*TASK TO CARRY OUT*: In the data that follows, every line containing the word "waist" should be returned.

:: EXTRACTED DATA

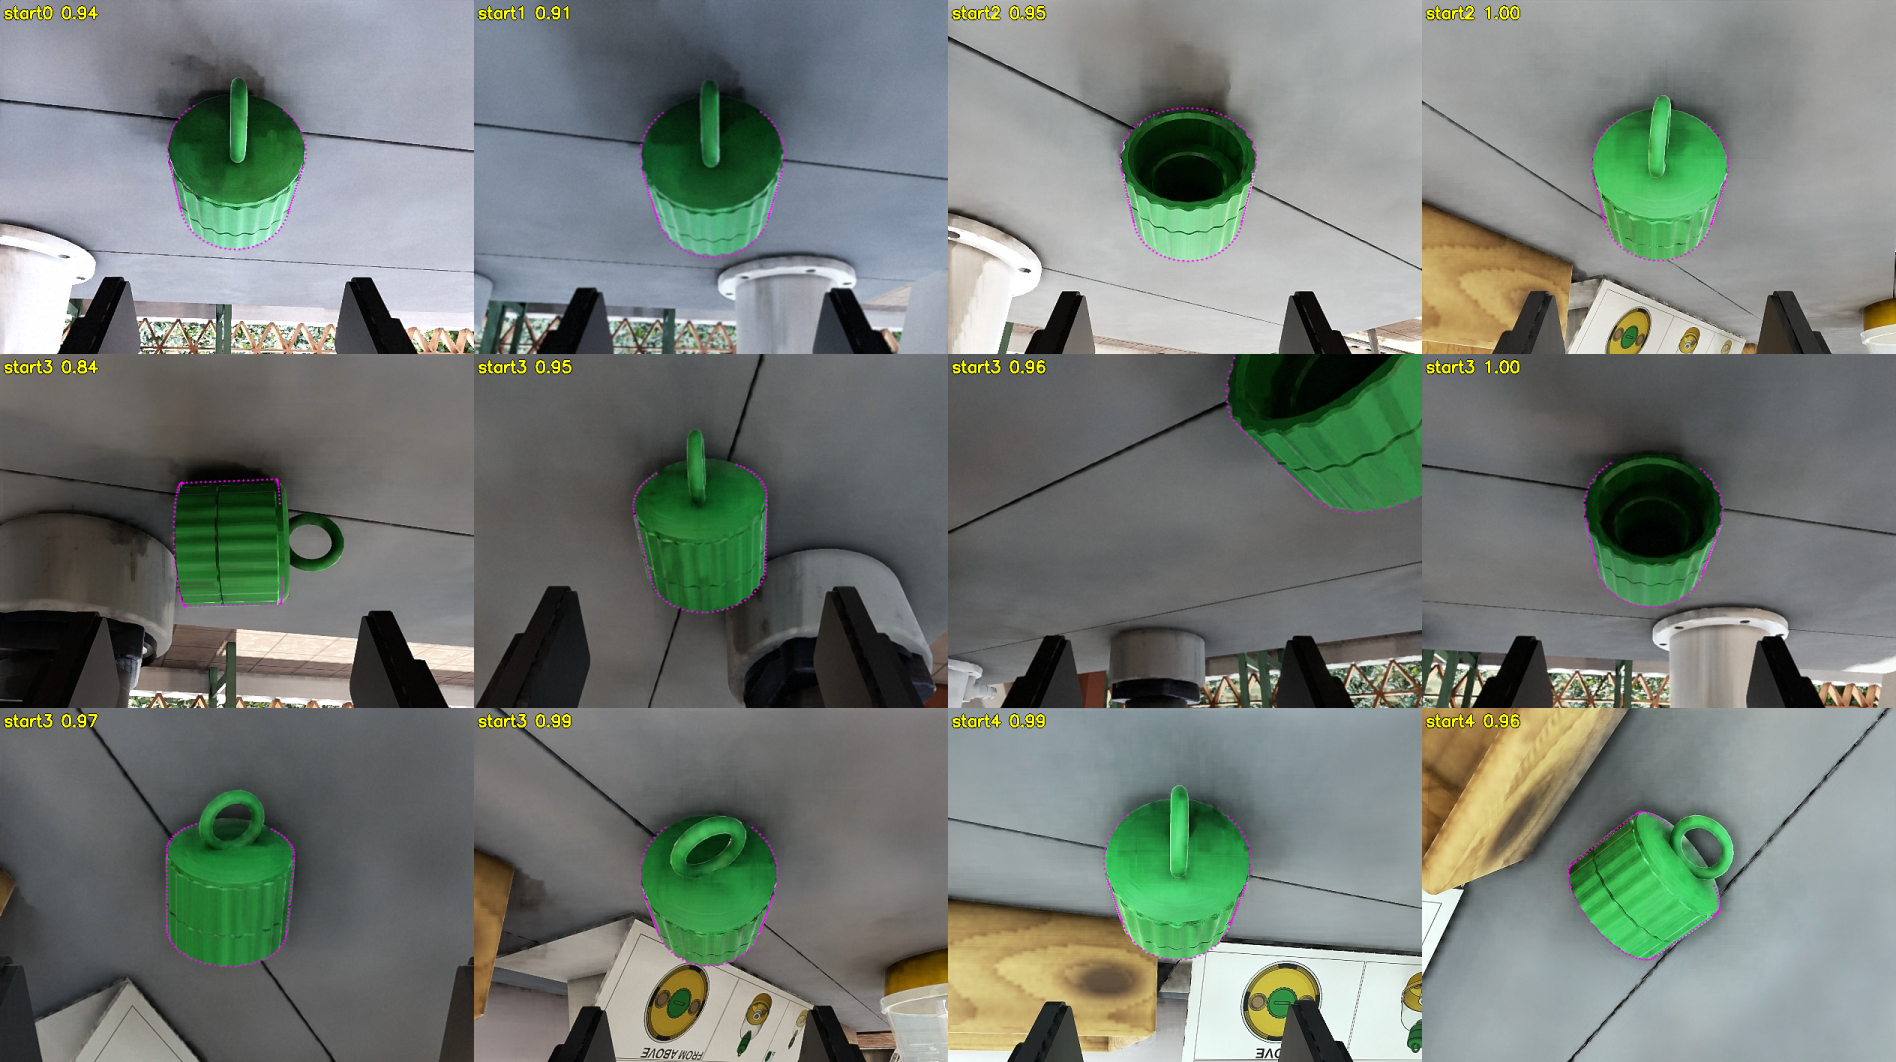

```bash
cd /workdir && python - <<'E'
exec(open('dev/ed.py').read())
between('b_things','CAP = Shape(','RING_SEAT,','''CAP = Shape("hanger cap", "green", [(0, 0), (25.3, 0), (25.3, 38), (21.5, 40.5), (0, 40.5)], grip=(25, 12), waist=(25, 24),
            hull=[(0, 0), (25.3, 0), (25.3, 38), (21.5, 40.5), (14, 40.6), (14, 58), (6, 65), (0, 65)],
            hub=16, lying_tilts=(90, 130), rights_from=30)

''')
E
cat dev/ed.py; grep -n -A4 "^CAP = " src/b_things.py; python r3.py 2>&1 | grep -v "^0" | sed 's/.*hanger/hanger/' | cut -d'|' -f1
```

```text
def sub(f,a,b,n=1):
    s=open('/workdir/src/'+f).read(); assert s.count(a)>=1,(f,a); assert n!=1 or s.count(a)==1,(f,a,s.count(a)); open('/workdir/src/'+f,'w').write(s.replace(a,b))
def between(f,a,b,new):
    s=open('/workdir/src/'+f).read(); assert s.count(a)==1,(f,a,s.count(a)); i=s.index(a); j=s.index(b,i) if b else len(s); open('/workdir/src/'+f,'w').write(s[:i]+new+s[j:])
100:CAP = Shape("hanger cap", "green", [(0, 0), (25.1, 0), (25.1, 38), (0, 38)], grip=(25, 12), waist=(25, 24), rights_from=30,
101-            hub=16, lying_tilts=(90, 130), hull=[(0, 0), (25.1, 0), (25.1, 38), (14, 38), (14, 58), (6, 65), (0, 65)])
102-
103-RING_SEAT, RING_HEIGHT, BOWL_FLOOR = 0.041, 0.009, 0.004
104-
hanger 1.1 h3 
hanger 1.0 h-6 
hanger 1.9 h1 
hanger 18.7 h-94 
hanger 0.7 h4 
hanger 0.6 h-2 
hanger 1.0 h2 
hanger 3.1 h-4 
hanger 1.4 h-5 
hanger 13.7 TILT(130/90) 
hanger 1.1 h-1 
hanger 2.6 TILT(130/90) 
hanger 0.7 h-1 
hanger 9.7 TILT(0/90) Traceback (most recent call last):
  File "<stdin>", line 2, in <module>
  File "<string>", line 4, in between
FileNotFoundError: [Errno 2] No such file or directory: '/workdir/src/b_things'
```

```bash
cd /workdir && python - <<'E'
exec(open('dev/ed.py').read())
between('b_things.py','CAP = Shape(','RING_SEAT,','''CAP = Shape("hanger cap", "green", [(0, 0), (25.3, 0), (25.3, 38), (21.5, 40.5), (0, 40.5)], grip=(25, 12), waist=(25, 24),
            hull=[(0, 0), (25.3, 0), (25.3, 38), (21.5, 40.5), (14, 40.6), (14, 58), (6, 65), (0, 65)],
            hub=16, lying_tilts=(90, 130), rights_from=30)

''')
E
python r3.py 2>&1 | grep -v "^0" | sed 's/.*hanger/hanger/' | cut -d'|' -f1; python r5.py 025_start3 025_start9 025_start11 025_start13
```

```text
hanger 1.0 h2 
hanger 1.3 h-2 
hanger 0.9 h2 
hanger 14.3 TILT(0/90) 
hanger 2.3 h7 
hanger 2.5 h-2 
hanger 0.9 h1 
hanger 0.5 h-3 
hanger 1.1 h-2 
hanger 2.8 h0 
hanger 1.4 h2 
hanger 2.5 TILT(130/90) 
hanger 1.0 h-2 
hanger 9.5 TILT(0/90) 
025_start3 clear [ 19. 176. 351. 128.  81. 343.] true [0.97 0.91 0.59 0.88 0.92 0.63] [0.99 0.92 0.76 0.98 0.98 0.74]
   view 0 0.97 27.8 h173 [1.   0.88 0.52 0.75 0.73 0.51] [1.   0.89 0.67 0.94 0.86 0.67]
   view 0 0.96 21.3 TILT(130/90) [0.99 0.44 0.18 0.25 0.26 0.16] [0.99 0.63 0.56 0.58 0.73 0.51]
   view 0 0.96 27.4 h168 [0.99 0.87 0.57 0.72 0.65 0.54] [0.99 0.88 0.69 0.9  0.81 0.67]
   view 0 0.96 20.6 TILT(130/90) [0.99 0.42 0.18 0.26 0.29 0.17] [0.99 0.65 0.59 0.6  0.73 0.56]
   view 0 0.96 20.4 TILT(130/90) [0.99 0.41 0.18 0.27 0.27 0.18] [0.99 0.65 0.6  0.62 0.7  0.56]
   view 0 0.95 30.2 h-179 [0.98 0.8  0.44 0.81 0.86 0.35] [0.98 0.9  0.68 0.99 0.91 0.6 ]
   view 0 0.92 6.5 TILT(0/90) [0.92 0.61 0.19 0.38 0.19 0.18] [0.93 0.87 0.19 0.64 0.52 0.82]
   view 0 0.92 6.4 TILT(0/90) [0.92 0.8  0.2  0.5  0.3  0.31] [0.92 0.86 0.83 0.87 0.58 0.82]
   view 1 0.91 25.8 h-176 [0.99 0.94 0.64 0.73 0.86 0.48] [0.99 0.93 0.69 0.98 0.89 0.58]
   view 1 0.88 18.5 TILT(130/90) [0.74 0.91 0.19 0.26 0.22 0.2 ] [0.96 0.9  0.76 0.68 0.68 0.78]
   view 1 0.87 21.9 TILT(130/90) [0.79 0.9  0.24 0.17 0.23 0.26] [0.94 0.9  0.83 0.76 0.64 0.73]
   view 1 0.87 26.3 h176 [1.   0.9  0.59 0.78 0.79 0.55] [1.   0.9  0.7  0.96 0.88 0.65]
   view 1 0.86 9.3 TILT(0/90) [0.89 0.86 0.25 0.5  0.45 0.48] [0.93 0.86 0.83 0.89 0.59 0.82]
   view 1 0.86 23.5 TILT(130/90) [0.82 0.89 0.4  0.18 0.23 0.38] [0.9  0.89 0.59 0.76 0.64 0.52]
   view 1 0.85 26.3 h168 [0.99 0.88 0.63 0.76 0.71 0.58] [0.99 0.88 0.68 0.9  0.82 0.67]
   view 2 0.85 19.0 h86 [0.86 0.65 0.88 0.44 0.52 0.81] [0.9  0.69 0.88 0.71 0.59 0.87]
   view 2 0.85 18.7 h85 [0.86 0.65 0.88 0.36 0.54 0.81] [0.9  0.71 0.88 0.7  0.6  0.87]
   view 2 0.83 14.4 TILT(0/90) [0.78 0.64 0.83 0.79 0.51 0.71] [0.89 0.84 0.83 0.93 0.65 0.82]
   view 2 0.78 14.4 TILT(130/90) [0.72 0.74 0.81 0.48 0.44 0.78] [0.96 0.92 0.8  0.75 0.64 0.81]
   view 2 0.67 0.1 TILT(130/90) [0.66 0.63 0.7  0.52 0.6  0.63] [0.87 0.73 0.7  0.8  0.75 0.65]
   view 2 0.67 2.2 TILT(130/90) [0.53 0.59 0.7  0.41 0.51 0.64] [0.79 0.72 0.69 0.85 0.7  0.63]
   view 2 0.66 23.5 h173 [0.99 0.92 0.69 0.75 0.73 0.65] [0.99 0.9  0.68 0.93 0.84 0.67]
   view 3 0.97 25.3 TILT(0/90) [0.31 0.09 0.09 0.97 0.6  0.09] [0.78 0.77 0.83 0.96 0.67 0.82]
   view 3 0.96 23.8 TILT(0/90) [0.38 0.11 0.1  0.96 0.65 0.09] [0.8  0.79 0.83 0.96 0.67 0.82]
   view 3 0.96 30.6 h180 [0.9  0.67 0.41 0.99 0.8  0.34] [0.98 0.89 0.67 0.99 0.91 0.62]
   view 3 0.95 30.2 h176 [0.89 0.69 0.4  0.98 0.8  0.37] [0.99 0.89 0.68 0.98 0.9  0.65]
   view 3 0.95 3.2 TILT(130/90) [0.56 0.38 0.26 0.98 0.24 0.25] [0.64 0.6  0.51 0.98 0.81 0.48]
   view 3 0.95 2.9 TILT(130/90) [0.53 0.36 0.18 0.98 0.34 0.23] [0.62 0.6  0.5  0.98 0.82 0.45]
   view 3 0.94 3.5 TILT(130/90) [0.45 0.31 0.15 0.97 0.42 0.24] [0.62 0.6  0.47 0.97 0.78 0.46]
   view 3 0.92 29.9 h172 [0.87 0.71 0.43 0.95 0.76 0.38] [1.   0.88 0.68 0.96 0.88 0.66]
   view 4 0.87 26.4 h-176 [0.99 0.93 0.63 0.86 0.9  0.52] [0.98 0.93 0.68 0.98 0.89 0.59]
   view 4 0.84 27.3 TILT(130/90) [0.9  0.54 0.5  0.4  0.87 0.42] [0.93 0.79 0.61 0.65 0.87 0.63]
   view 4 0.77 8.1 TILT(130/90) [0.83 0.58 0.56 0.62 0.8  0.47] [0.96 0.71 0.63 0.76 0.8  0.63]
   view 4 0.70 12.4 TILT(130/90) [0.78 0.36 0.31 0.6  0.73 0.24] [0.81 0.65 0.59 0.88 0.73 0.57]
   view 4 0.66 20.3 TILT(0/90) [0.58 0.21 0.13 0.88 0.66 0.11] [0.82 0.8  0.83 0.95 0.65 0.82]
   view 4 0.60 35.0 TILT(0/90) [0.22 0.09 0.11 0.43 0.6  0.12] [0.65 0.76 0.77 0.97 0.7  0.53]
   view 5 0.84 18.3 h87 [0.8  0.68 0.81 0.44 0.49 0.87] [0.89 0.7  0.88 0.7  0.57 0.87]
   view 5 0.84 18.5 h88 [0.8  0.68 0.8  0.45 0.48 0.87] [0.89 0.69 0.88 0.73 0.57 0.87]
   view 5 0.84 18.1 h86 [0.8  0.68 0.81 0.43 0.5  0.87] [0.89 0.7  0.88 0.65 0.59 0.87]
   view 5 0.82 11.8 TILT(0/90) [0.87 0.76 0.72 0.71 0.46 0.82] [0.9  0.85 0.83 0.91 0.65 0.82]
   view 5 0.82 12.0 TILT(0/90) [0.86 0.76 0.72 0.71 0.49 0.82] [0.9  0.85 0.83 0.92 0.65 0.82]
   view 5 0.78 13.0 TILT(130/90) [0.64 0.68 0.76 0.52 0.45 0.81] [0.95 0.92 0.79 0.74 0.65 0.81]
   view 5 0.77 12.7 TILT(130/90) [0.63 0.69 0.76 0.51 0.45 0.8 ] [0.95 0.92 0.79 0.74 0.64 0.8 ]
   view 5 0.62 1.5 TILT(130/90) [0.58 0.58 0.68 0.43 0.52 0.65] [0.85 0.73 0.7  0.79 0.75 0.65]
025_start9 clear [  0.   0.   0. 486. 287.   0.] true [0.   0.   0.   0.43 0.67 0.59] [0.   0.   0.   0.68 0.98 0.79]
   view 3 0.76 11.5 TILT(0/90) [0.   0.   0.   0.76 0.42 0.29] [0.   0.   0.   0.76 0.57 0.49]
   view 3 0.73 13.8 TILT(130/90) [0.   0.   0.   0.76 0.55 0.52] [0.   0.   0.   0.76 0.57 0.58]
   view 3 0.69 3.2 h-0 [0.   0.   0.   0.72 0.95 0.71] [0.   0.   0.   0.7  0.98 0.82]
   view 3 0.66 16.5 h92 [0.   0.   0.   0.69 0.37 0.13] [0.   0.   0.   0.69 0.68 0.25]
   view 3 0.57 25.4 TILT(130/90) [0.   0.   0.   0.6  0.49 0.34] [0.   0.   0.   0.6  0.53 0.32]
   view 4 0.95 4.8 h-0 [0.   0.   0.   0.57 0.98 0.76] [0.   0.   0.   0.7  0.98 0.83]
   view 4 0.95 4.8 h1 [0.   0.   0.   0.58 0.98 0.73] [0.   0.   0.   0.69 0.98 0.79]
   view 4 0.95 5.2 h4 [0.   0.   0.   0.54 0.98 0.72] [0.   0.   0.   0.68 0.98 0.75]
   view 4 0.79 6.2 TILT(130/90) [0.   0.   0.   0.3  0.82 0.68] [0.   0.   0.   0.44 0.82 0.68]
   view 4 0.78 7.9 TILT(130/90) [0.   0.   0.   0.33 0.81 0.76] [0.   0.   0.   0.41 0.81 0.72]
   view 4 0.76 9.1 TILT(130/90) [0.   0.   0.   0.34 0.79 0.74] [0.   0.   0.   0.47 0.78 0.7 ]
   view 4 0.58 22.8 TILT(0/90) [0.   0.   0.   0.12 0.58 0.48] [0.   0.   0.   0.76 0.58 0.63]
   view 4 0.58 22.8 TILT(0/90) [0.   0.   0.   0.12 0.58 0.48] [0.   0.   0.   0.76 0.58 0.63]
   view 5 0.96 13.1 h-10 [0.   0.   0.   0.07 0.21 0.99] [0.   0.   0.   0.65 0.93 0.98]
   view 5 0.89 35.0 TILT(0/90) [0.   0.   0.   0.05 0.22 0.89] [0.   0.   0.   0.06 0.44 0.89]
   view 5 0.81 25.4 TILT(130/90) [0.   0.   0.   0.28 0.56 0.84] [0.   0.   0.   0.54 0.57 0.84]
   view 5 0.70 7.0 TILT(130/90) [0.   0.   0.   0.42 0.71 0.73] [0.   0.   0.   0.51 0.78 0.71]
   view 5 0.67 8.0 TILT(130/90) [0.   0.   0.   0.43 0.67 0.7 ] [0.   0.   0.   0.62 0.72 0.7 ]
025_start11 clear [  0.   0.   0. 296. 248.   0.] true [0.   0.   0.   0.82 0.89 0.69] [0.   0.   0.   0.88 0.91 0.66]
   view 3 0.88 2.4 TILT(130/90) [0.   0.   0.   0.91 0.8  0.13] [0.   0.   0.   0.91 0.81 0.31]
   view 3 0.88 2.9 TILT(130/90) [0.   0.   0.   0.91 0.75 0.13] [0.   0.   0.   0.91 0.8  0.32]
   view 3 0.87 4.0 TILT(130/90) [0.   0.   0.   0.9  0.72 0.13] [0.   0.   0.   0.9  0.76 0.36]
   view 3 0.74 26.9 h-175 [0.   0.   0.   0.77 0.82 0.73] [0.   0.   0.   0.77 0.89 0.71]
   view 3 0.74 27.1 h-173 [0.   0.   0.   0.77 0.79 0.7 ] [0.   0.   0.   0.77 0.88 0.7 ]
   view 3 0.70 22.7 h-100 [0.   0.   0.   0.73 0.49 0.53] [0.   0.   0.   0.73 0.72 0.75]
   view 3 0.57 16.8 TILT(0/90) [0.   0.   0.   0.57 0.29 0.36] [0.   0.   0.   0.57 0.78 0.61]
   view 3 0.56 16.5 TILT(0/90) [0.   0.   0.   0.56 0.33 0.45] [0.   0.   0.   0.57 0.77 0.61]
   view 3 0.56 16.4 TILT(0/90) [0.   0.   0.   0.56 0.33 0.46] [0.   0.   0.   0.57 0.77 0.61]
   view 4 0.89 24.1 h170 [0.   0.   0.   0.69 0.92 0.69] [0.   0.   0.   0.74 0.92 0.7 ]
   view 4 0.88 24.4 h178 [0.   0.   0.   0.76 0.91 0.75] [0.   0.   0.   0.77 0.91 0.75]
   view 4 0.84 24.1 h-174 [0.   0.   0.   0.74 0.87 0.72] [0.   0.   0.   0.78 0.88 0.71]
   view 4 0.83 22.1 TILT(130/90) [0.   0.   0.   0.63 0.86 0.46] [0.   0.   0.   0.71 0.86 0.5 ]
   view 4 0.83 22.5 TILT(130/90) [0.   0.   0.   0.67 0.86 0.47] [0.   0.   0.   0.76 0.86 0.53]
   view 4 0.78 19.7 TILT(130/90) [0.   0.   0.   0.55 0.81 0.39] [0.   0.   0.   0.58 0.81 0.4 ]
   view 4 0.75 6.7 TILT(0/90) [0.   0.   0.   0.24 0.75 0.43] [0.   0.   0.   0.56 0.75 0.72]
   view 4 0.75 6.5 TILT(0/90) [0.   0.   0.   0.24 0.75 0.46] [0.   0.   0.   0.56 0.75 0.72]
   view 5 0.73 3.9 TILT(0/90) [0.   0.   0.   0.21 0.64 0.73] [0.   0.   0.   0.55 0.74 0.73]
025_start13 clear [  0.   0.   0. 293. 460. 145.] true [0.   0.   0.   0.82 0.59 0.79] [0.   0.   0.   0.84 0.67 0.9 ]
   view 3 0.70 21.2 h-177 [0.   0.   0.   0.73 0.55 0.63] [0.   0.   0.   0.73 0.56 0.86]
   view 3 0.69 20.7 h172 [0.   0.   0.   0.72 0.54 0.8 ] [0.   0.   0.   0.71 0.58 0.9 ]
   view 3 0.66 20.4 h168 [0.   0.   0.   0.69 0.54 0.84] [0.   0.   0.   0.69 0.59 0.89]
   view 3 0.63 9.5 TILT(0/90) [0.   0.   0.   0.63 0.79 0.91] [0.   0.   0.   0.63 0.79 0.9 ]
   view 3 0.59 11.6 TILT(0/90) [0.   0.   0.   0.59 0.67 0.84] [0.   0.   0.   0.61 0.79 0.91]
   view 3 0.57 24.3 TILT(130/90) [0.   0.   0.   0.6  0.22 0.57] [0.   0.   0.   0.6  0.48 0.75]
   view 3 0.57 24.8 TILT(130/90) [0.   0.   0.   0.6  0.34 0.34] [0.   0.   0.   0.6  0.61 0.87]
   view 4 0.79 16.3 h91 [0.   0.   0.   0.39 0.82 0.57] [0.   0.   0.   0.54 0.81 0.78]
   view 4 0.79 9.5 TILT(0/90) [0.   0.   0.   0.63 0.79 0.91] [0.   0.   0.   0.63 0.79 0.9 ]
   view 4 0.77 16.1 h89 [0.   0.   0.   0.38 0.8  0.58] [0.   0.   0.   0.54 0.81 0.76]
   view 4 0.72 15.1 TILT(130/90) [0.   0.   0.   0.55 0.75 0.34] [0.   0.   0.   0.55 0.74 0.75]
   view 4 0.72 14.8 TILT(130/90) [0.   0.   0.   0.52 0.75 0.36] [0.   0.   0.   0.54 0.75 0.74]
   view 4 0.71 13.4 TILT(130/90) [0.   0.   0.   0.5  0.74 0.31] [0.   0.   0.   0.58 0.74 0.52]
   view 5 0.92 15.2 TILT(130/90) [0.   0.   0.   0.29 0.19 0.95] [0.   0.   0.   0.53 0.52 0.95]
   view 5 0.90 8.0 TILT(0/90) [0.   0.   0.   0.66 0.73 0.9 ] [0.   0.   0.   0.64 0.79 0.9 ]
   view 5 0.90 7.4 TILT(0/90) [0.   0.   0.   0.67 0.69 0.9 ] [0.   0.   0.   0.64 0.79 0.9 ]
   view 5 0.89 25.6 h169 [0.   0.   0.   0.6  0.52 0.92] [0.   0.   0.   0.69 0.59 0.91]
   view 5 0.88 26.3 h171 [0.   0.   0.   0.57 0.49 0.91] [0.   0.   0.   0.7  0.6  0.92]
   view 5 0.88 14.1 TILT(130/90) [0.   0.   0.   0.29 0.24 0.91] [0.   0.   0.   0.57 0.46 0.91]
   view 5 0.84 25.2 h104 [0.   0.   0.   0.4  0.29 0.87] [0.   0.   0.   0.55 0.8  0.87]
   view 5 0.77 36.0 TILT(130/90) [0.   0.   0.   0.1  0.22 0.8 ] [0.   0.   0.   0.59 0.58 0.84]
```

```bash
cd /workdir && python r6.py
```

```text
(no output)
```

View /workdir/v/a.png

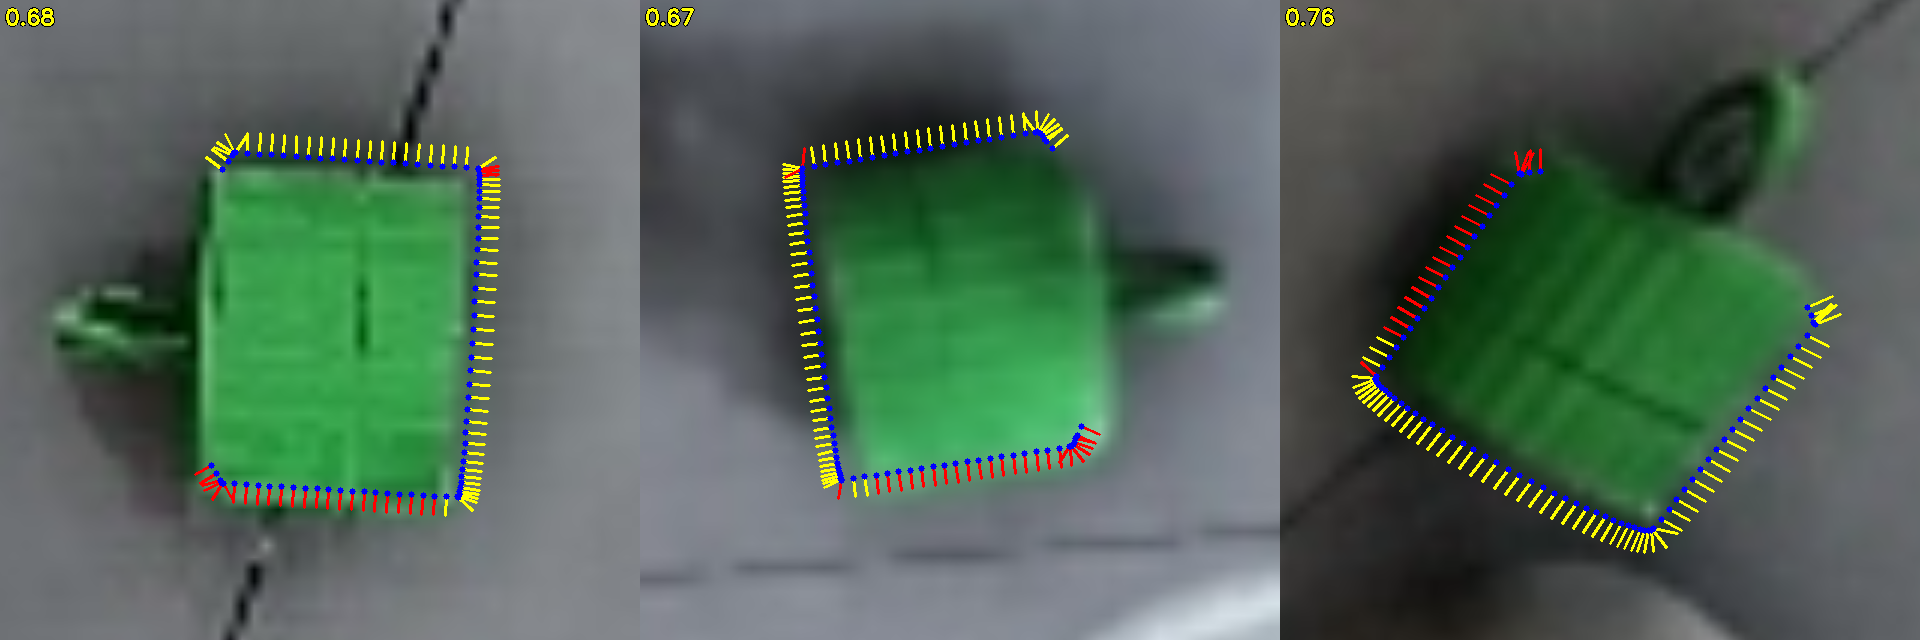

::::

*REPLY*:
between('b_things','CAP = Shape(','RING_SEAT,','''CAP = Shape("hanger cap", "green", [(0, 0), (25.3, 0), (25.3, 38), (21.5, 40.5), (0, 40.5)], grip=(25, 12), waist=(25, 24),
100:CAP = Shape("hanger cap", "green", [(0, 0), (25.1, 0), (25.1, 38), (0, 38)], grip=(25, 12), waist=(25, 24), rights_from=30,
between('b_things.py','CAP = Shape(','RING_SEAT,','''CAP = Shape("hanger cap", "green", [(0, 0), (25.3, 0), (25.3, 38), (21.5, 40.5), (0, 40.5)], grip=(25, 12), waist=(25, 24),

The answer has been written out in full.